Even then Poisson is a good approximation and the calculation is almost correct.

"the fact that it would even be POSSIBLE for a double error automatically disqualifies it"
++ No, something that could occur but does not occur does not disqualify.

Even if it does occur in rare cases like in Tata Steel Masters, it is still a good approximation.
Maybe for Tata Steel Masters the real distribution of errors per game differs slightly from the one calculated by the Poisson distribution, but the conclusions stay the same.

@8958

"we aren’t talking about ‘suitable explanations’ we are talking about proofs"
++ Newtonian mechanics and gravitation was proven by its ability to explain observed trajectories of planets. Einsteinian relativity was proven by its ability to explain observed differences of Mercurius, Moons of Jupiter, Neptunus and deflection of starlight by the Sun during a solar exclipse.

"Do you know how to read or understand basic logic?" ++ Yes, more than you.

"JUST BECAUSE THERE ARE A LOT OF DRAWS AND THE POISSON DISTRIBUTION PREDICTS A BUNCH OF DRAWS DOESNT MEAN THAT THE POISSON DISTRIBUTION IS CORRECT."
++ You misunderstand the argument. The only plausible way to explain the number of draws and decisive games is to reach the conclusion that chess is a draw, that > 99% of ICCF WC draws are perfect games with optimal play from both sides and < 1% are games with 2 errors that undo each other, that the few decisive games contain exactly 1 error.

Try yourself to come up with an alternative and plausible explanation:
Chess is:  a draw / a white win / a black win
Games with 0 errors: ...
Games with 1 error: ...
Games with 2 errors: ...
Games with 3 errors: ...
Games with 4 errors: ...
Games with 5 errors: ...

"doesn’t follow Poisson distribution assumptions"
++ How do you know it does not follow? What then do you think it follows?

"validating those requirements for the distribution before using"
++ That is done in many sciences. I gave an example: a voltage V accelerates an electron with mass m and charge e, what speed v does it reach? Solution: Assume v << c speed of light. Newtonian mechanics apply. Conservation of energy: Ve = mv²/2.  Thus v = Sqrt (2Ve / m). Now check. If v << c, then the result is correct, else switch to relativistic mechanics:
Ve = mc²/Sqrt(1 - v²/c²)

"you really have no idea what you are talking about" ++ I do, you do not.

“The ICCF WC Finals is sufficiently strong. As calculated there are at most 2 errors / game, ”

That hasn’t been calculated yet lmao

"we are talking about proofs" ++ Me too. Newton's mechanics was proven by its ablility to explain observed motions of planets.
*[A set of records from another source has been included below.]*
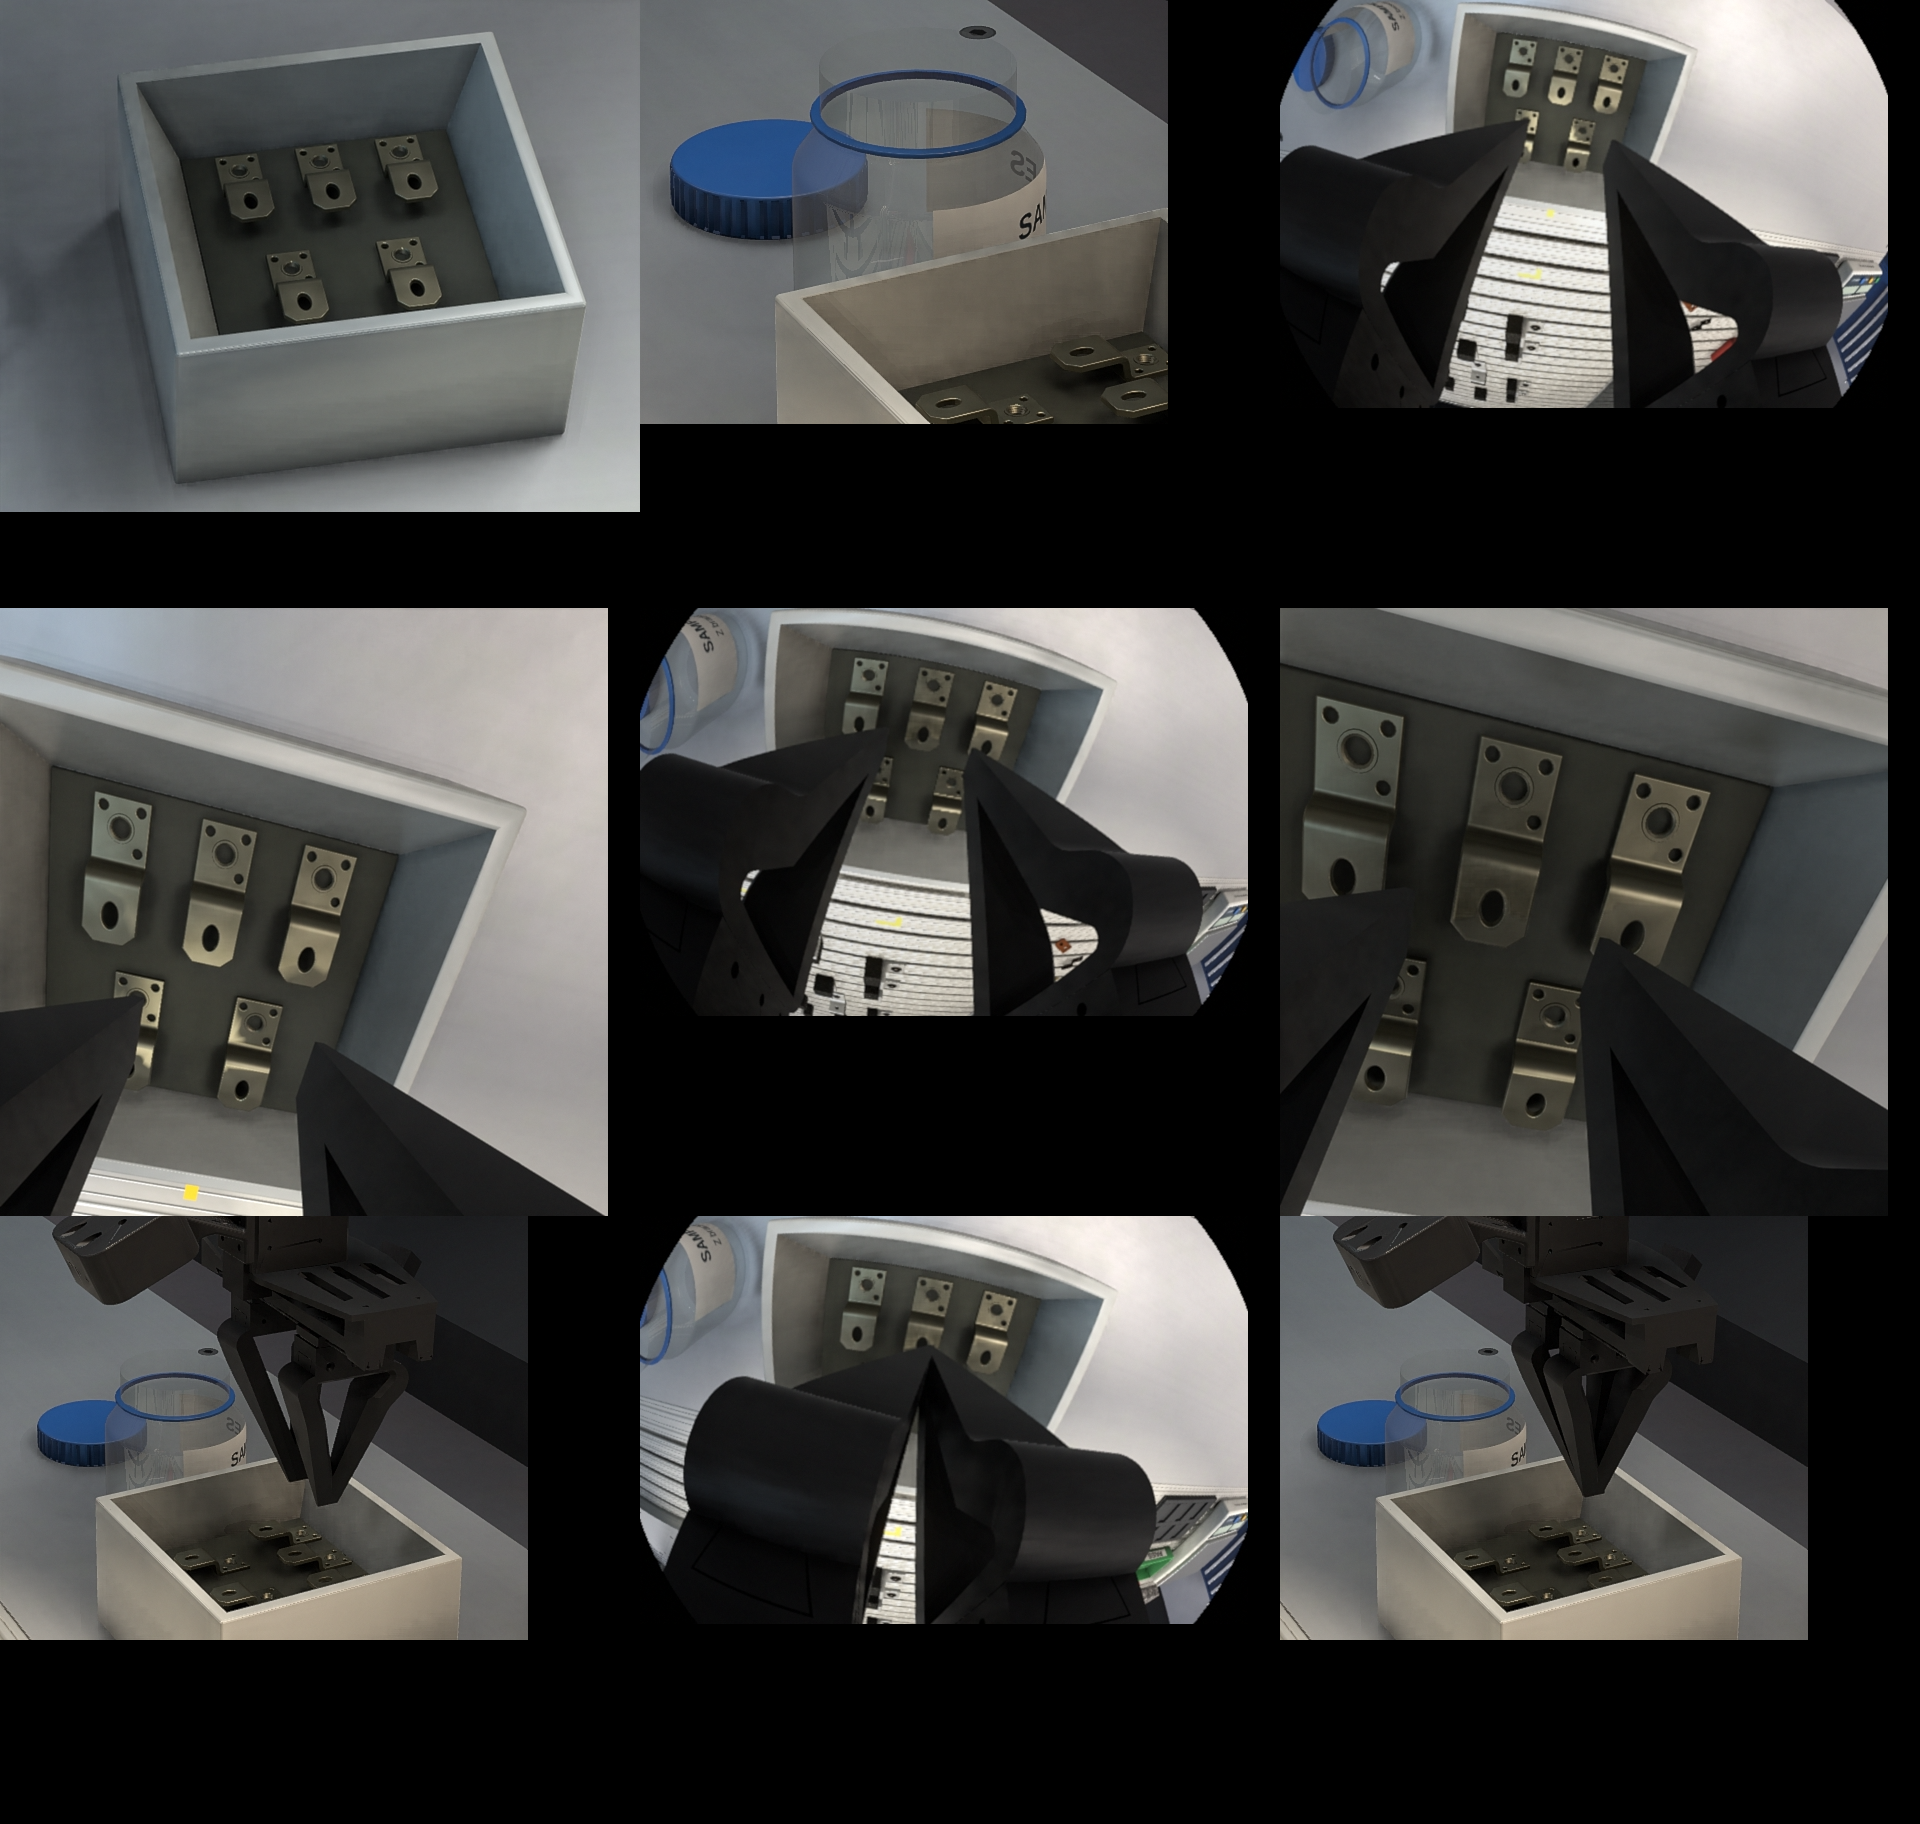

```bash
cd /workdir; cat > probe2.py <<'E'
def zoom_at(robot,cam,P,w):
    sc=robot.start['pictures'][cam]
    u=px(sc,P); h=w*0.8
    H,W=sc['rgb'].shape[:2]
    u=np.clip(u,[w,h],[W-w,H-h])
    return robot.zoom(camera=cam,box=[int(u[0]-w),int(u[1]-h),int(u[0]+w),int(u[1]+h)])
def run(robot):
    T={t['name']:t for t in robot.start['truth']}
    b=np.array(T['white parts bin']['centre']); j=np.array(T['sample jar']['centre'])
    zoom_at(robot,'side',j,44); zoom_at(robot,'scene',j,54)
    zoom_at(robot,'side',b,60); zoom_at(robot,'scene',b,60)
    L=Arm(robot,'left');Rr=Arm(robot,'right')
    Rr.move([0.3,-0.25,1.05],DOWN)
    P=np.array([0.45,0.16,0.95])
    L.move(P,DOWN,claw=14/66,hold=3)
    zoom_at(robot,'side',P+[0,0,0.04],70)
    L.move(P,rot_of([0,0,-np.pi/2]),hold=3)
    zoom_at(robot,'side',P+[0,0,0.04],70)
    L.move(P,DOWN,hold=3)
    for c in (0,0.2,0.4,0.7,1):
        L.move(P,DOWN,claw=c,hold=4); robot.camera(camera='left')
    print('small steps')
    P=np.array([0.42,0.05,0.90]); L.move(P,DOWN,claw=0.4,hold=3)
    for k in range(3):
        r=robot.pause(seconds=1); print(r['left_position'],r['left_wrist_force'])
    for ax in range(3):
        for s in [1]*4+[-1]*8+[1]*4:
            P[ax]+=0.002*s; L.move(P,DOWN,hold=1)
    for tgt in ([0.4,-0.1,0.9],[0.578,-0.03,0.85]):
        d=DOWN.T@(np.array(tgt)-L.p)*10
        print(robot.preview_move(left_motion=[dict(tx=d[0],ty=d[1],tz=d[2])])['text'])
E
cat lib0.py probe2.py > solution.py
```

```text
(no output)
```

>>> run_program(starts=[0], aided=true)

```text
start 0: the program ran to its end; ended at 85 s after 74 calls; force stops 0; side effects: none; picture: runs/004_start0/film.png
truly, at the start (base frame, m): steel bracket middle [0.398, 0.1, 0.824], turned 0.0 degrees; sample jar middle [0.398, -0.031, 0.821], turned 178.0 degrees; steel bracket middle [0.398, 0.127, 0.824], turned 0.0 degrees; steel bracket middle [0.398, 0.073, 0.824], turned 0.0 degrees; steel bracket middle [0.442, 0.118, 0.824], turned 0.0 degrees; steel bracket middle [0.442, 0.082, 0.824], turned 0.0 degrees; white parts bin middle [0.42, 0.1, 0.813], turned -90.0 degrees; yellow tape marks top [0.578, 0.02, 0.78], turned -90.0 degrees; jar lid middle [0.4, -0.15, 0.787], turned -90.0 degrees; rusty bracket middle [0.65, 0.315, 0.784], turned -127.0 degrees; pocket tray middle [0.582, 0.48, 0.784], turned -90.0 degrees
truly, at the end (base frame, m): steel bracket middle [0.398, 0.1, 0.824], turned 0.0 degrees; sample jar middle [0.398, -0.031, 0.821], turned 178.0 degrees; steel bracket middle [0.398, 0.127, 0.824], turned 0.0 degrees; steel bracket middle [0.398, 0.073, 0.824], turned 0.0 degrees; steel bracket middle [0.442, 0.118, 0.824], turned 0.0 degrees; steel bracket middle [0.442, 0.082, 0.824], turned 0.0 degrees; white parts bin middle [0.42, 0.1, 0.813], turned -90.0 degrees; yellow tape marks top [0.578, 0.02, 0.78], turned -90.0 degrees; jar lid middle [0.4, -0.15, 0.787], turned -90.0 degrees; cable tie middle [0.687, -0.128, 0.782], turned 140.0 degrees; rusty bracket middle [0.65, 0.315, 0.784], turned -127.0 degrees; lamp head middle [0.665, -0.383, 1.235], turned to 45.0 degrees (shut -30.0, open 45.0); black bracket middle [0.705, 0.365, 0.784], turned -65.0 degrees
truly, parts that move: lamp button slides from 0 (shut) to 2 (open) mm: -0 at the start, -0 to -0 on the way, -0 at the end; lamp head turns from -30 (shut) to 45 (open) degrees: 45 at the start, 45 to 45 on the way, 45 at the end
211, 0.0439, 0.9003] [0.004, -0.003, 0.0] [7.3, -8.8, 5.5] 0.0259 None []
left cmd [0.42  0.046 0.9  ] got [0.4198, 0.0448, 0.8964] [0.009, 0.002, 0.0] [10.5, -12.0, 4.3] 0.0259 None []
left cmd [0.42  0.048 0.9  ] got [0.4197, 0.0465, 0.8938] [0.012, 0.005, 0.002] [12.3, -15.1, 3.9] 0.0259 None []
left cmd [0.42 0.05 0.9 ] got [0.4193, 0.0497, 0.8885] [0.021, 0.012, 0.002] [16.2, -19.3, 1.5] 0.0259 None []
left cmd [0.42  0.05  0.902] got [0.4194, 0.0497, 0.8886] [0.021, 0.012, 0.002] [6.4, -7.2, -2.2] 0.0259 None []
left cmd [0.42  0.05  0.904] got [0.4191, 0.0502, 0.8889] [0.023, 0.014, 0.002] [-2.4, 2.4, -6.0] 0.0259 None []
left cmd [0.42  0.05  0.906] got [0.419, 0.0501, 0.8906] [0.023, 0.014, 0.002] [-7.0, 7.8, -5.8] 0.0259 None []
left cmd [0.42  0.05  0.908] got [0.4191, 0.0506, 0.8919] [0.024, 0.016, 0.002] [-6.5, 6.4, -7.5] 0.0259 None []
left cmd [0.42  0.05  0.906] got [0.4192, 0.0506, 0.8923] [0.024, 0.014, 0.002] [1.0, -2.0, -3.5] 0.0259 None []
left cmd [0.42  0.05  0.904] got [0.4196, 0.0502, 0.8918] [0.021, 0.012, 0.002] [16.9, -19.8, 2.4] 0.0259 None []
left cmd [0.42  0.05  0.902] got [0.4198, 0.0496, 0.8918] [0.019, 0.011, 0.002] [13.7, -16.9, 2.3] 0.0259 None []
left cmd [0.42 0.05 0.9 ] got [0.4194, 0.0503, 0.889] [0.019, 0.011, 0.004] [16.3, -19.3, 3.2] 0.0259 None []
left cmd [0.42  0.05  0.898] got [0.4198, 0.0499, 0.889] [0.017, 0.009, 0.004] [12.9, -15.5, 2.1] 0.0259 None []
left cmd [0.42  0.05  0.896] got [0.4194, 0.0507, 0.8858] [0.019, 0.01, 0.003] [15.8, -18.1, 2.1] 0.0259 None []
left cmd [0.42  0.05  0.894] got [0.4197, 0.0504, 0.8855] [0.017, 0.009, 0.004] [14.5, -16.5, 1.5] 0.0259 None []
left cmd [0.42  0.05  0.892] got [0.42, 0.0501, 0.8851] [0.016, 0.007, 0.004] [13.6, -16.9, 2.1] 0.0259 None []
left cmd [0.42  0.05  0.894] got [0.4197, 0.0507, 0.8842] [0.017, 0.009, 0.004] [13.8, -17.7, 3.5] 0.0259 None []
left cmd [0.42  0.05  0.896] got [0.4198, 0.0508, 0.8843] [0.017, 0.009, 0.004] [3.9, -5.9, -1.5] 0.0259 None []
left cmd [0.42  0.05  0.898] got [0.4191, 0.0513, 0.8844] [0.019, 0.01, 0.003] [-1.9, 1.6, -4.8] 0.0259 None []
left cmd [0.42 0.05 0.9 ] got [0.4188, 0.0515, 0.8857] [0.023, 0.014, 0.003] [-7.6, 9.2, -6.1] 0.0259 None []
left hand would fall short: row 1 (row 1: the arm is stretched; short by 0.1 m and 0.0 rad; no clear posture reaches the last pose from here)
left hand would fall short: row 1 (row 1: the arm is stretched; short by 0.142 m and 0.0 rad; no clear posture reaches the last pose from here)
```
Einsteinian mechanics was proven by its ability to explain observed differences in the motions of Mercurius, the Moons of Juipter, and deflection of starlight by the Sun during a solar eclipse.

"Do you know how to read or understand basic logic?" ++ I do, you do not.

"BECAUSE THERE ARE A LOT OF DRAWS AND THE POISSON DISTRIBUTION PREDICTS A BUNCH OF DRAWS DOESNT MEAN THAT THE POISSON DISTRIBUTION IS CORRECT"
++ You do not understand the argument. Observed facts are 121 draws in 136 games.
The only plausible explanation is: chess is a draw, 120 games with 0 errors, 15 games with 1 error, 1 game with 2 errors, 0 games with 3 or more errors.

"chess doesn’t follow Poisson distribution assumptions"
++ How do you know? What distribution do you think the errors / game follow?

"validating those requirements for the distribution before using"
++ That is done in many sciences. Example: A voltage V accelerates an electron with charge e and mass m, what speed v does it reach? Solution: assume v << c speed of light. Newtonian mechanics apply: conservation of energy: Ve = mv²/2. Thus v = Sqrt (2Ve/m). Now check. If v <<c then the result is valid, else switch to relativity: Ve = mc²/Sqrt(1 - v²/c²).

"you really have no idea what you are talking about" ++ I do , you do not.